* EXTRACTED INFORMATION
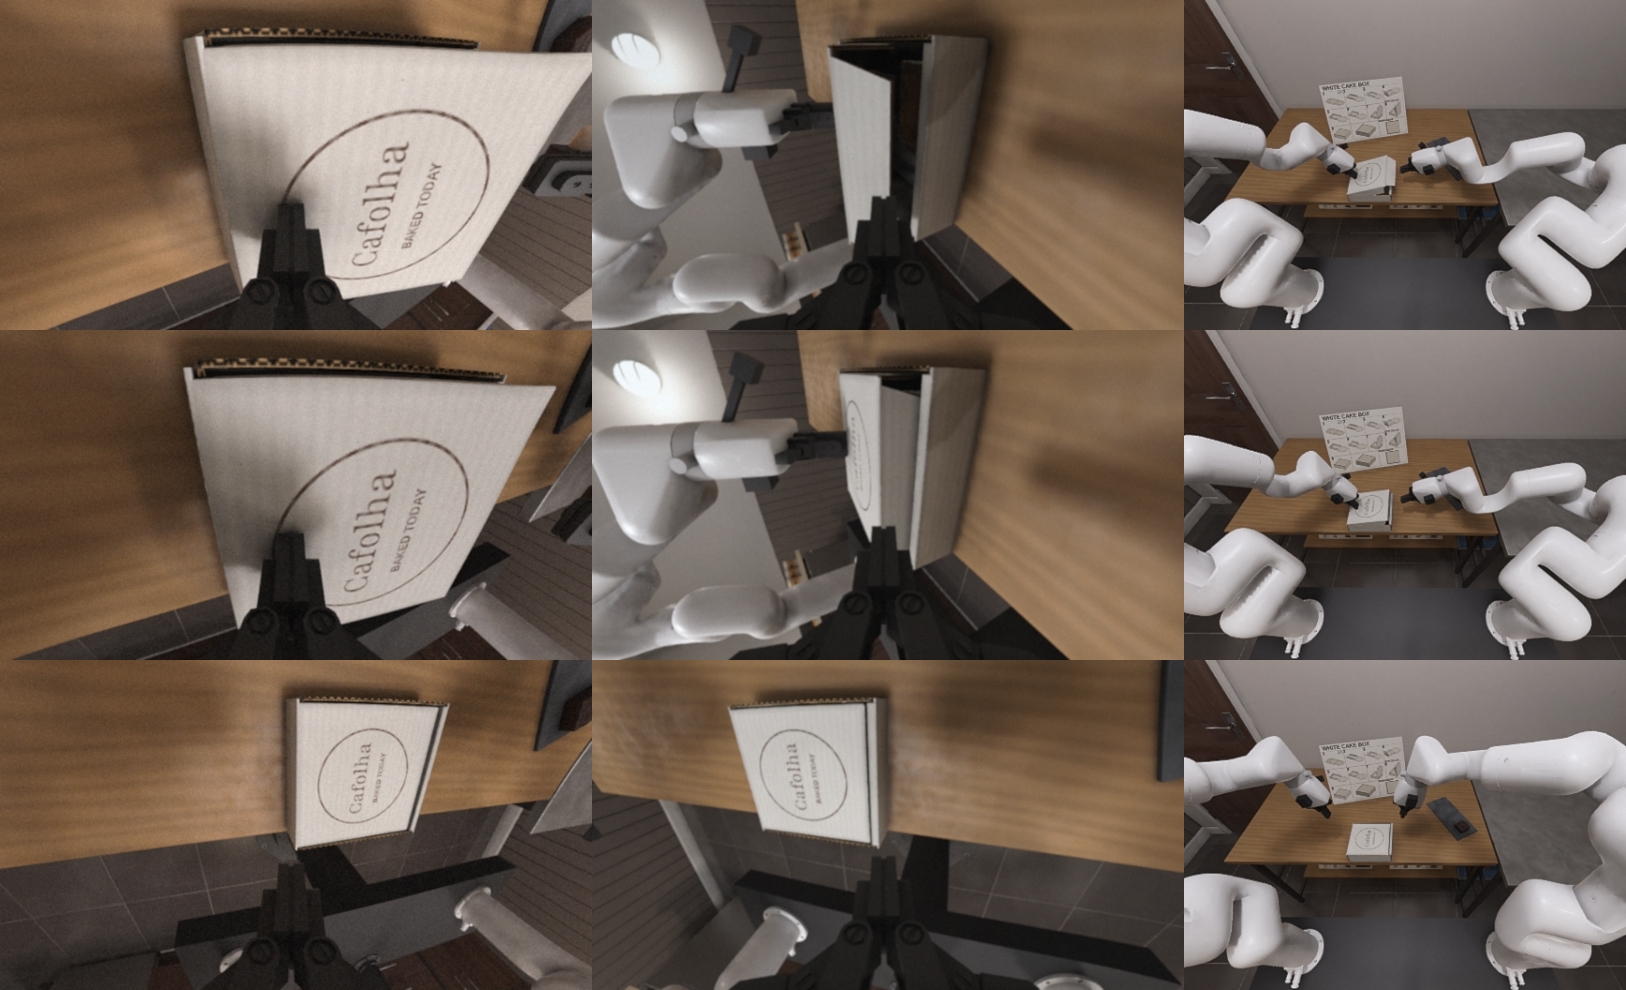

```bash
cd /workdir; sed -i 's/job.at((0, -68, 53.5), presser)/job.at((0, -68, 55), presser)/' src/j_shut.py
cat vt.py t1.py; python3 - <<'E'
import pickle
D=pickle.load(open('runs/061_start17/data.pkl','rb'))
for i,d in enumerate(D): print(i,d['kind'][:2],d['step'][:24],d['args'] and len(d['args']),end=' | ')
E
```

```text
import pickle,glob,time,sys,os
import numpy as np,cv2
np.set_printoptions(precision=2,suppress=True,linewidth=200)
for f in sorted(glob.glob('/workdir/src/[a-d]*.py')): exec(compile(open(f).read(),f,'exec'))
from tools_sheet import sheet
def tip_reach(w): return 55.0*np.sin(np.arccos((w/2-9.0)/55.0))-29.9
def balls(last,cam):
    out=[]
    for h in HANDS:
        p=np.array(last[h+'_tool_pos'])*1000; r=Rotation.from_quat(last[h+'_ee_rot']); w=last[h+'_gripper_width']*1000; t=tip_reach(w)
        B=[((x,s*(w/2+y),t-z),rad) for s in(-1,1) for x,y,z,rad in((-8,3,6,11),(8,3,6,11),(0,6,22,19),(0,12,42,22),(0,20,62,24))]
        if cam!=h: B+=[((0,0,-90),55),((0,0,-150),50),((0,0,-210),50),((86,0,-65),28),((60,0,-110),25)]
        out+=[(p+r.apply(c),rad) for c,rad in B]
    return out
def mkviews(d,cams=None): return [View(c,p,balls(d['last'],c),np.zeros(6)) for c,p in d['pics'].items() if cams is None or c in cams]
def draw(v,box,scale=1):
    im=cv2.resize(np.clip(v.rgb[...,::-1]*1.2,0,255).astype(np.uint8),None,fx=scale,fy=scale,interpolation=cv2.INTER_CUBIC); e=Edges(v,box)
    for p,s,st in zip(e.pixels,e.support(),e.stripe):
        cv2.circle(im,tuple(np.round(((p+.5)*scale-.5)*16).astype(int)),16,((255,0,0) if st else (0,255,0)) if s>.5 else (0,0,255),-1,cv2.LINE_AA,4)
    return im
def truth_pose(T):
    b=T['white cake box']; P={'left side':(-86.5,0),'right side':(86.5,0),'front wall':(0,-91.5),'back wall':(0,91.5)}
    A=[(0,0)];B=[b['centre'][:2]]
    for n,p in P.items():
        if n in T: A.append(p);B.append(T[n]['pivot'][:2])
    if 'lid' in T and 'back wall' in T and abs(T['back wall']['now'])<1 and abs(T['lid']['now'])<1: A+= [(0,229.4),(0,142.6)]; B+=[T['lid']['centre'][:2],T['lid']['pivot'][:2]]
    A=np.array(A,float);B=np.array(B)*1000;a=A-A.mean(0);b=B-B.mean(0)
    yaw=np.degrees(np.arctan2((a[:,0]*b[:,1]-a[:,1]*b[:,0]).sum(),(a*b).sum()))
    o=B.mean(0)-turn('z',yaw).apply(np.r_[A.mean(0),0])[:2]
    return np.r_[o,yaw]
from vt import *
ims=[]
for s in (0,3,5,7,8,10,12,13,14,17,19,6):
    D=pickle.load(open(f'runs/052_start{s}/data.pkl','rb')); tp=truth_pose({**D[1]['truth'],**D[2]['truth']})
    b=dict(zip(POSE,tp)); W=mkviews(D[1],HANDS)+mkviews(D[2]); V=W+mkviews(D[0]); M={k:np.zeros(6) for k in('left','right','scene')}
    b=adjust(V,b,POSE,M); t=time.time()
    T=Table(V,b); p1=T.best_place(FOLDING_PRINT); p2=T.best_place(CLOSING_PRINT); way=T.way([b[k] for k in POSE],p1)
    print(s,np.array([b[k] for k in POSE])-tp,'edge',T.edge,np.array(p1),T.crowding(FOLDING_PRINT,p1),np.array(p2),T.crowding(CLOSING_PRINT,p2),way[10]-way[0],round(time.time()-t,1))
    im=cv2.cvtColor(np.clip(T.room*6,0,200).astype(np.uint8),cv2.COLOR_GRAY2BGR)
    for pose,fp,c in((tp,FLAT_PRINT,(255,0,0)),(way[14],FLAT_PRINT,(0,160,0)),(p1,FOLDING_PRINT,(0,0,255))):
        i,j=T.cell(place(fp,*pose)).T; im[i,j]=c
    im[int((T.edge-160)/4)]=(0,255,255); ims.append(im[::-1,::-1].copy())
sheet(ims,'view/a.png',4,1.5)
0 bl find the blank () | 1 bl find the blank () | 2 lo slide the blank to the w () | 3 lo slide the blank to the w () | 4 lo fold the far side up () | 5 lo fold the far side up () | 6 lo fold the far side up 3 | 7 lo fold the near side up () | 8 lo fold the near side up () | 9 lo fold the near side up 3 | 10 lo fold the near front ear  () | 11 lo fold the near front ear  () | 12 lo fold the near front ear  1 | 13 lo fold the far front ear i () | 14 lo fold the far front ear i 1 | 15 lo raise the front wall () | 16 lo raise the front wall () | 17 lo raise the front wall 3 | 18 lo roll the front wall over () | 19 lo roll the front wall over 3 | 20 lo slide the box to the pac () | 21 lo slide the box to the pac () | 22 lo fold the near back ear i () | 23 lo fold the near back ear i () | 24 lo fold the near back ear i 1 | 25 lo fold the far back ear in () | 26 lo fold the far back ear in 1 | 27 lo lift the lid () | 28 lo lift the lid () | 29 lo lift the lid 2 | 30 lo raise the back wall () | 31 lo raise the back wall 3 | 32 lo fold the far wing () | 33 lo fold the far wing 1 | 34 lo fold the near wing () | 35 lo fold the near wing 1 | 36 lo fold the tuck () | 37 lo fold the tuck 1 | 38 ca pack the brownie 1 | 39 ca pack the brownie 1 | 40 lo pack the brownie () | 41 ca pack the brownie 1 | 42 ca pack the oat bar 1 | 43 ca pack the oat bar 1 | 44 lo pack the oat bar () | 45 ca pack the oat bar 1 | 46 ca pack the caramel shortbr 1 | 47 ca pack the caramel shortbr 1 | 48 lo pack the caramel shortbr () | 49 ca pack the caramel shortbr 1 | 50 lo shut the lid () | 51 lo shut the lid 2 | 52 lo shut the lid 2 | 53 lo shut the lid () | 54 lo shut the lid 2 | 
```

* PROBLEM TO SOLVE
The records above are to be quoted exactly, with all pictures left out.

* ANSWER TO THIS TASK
```bash
cd /workdir; sed -i 's/job.at((0, -68, 53.5), presser)/job.at((0, -68, 55), presser)/' src/j_shut.py
cat vt.py t1.py; python3 - <<'E'
import pickle
D=pickle.load(open('runs/061_start17/data.pkl','rb'))
for i,d in enumerate(D): print(i,d['kind'][:2],d['step'][:24],d['args'] and len(d['args']),end=' | ')
E
```

```text
import pickle,glob,time,sys,os
import numpy as np,cv2
np.set_printoptions(precision=2,suppress=True,linewidth=200)
for f in sorted(glob.glob('/workdir/src/[a-d]*.py')): exec(compile(open(f).read(),f,'exec'))
from tools_sheet import sheet
def tip_reach(w): return 55.0*np.sin(np.arccos((w/2-9.0)/55.0))-29.9
def balls(last,cam):
    out=[]
    for h in HANDS:
        p=np.array(last[h+'_tool_pos'])*1000; r=Rotation.from_quat(last[h+'_ee_rot']); w=last[h+'_gripper_width']*1000; t=tip_reach(w)
        B=[((x,s*(w/2+y),t-z),rad) for s in(-1,1) for x,y,z,rad in((-8,3,6,11),(8,3,6,11),(0,6,22,19),(0,12,42,22),(0,20,62,24))]
        if cam!=h: B+=[((0,0,-90),55),((0,0,-150),50),((0,0,-210),50),((86,0,-65),28),((60,0,-110),25)]
        out+=[(p+r.apply(c),rad) for c,rad in B]
    return out
def mkviews(d,cams=None): return [View(c,p,balls(d['last'],c),np.zeros(6)) for c,p in d['pics'].items() if cams is None or c in cams]
def draw(v,box,scale=1):
    im=cv2.resize(np.clip(v.rgb[...,::-1]*1.2,0,255).astype(np.uint8),None,fx=scale,fy=scale,interpolation=cv2.INTER_CUBIC); e=Edges(v,box)
    for p,s,st in zip(e.pixels,e.support(),e.stripe):
        cv2.circle(im,tuple(np.round(((p+.5)*scale-.5)*16).astype(int)),16,((255,0,0) if st else (0,255,0)) if s>.5 else (0,0,255),-1,cv2.LINE_AA,4)
    return im
def truth_pose(T):
    b=T['white cake box']; P={'left side':(-86.5,0),'right side':(86.5,0),'front wall':(0,-91.5),'back wall':(0,91.5)}
    A=[(0,0)];B=[b['centre'][:2]]
    for n,p in P.items():
        if n in T: A.append(p);B.append(T[n]['pivot'][:2])
    if 'lid' in T and 'back wall' in T and abs(T['back wall']['now'])<1 and abs(T['lid']['now'])<1: A+= [(0,229.4),(0,142.6)]; B+=[T['lid']['centre'][:2],T['lid']['pivot'][:2]]
    A=np.array(A,float);B=np.array(B)*1000;a=A-A.mean(0);b=B-B.mean(0)
    yaw=np.degrees(np.arctan2((a[:,0]*b[:,1]-a[:,1]*b[:,0]).sum(),(a*b).sum()))
    o=B.mean(0)-turn('z',yaw).apply(np.r_[A.mean(0),0])[:2]
    return np.r_[o,yaw]
from vt import *
ims=[]
for s in (0,3,5,7,8,10,12,13,14,17,19,6):
    D=pickle.load(open(f'runs/052_start{s}/data.pkl','rb')); tp=truth_pose({**D[1]['truth'],**D[2]['truth']})
    b=dict(zip(POSE,tp)); W=mkviews(D[1],HANDS)+mkviews(D[2]); V=W+mkviews(D[0]); M={k:np.zeros(6) for k in('left','right','scene')}
    b=adjust(V,b,POSE,M); t=time.time()
    T=Table(V,b); p1=T.best_place(FOLDING_PRINT); p2=T.best_place(CLOSING_PRINT); way=T.way([b[k] for k in POSE],p1)
    print(s,np.array([b[k] for k in POSE])-tp,'edge',T.edge,np.array(p1),T.crowding(FOLDING_PRINT,p1),np.array(p2),T.crowding(CLOSING_PRINT,p2),way[10]-way[0],round(time.time()-t,1))
    im=cv2.cvtColor(np.clip(T.room*6,0,200).astype(np.uint8),cv2.COLOR_GRAY2BGR)
    for pose,fp,c in((tp,FLAT_PRINT,(255,0,0)),(way[14],FLAT_PRINT,(0,160,0)),(p1,FOLDING_PRINT,(0,0,255))):
        i,j=T.cell(place(fp,*pose)).T; im[i,j]=c
    im[int((T.edge-160)/4)]=(0,255,255); ims.append(im[::-1,::-1].copy())
sheet(ims,'view/a.png',4,1.5)
0 bl find the blank () | 1 bl find the blank () | 2 lo slide the blank to the w () | 3 lo slide the blank to the w () | 4 lo fold the far side up () | 5 lo fold the far side up () | 6 lo fold the far side up 3 | 7 lo fold the near side up () | 8 lo fold the near side up () | 9 lo fold the near side up 3 | 10 lo fold the near front ear  () | 11 lo fold the near front ear  () | 12 lo fold the near front ear  1 | 13 lo fold the far front ear i () | 14 lo fold the far front ear i 1 | 15 lo raise the front wall () | 16 lo raise the front wall () | 17 lo raise the front wall 3 | 18 lo roll the front wall over () | 19 lo roll the front wall over 3 | 20 lo slide the box to the pac () | 21 lo slide the box to the pac () | 22 lo fold the near back ear i () | 23 lo fold the near back ear i () | 24 lo fold the near back ear i 1 | 25 lo fold the far back ear in () | 26 lo fold the far back ear in 1 | 27 lo lift the lid () | 28 lo lift the lid () | 29 lo lift the lid 2 | 30 lo raise the back wall () | 31 lo raise the back wall 3 | 32 lo fold the far wing () | 33 lo fold the far wing 1 | 34 lo fold the near wing () | 35 lo fold the near wing 1 | 36 lo fold the tuck () | 37 lo fold the tuck 1 | 38 ca pack the brownie 1 | 39 ca pack the brownie 1 | 40 lo pack the brownie () | 41 ca pack the brownie 1 | 42 ca pack the oat bar 1 | 43 ca pack the oat bar 1 | 44 lo pack the oat bar () | 45 ca pack the oat bar 1 | 46 ca pack the caramel shortbr 1 | 47 ca pack the caramel shortbr 1 | 48 lo pack the caramel shortbr () | 49 ca pack the caramel shortbr 1 | 50 lo shut the lid () | 51 lo shut the lid 2 | 52 lo shut the lid 2 | 53 lo shut the lid () | 54 lo shut the lid 2 | 
```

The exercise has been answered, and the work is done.